Setting up the European Fund for Strategic Investments (EFSI)
has been sensitive, with EU governments fearful of not having
their projects chosen from a list of almost 2,000 projects worth
1.3 trillion euros that countries put forward.
Some EU lawmakers are wary of favoritism toward western European
countries over poorer, eastern European members.
Another problem has been that the Commission wanted countries to
stump up money for the fund, insisting that it would not be
included in debt and deficit calculations.
That idea flopped because countries had no guarantee that their
projects would be chosen. Instead, countries such as France,
Spain and Germany said they would help fund projects in their
country via national development banks, and Italy on Tuesday
promised to contribute 8 billion euros to the Italian projects
chosen, via its national promotional bank.
There are also doubts whether the plan will attract enough
private money, however. Juncker's goal is to have 315 billion
euros of largely private new investment by providing 21 billion
euros in capital and first-loss guarantees from the EU budget
and the European Investment Bank.
Under the plan agreed by ministers, the plan will run for four
years but will be reviewed after three years to see if it is
working.
A steering board made up by the European Commission and the
European Investment Bank will oversee the fund, while an
eight-member investment committee will choose the projects.

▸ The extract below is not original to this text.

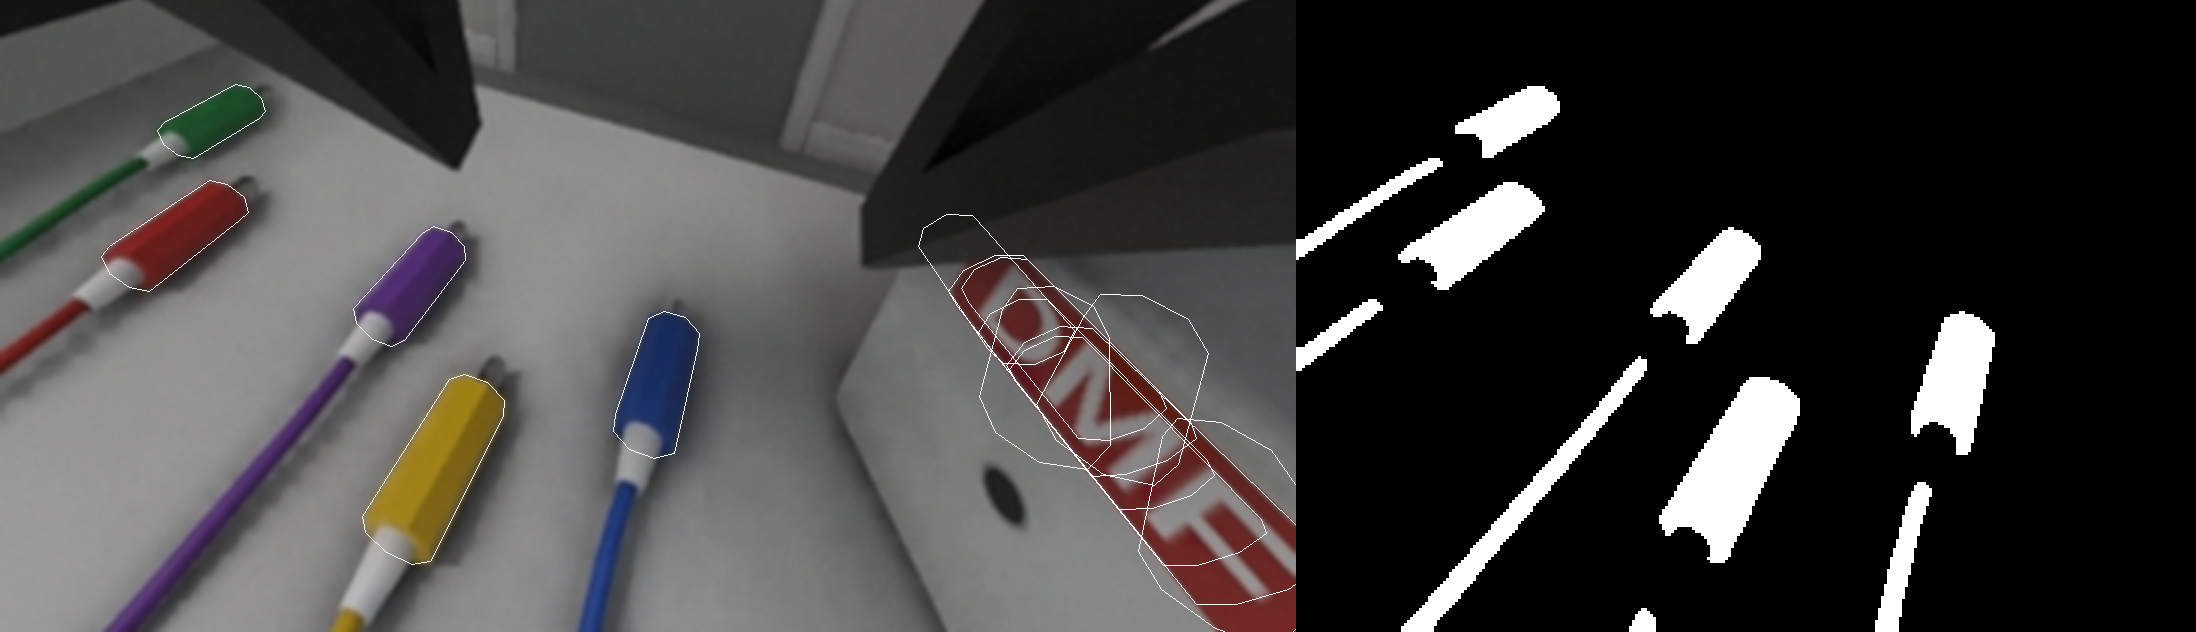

The list submitted in December, which officials stress is not
definitive, includes plans for housing regeneration in the
Netherlands, a new port in Ireland and a 4.5 billion euro fast
rail connection between Estonia, Latvia, Lithuania and Poland.
Other ideas involve refueling stations for hydrogen fuel cell
vehicles in Germany, expanding broadband networks in Spain and
making public buildings in France more energy-efficient.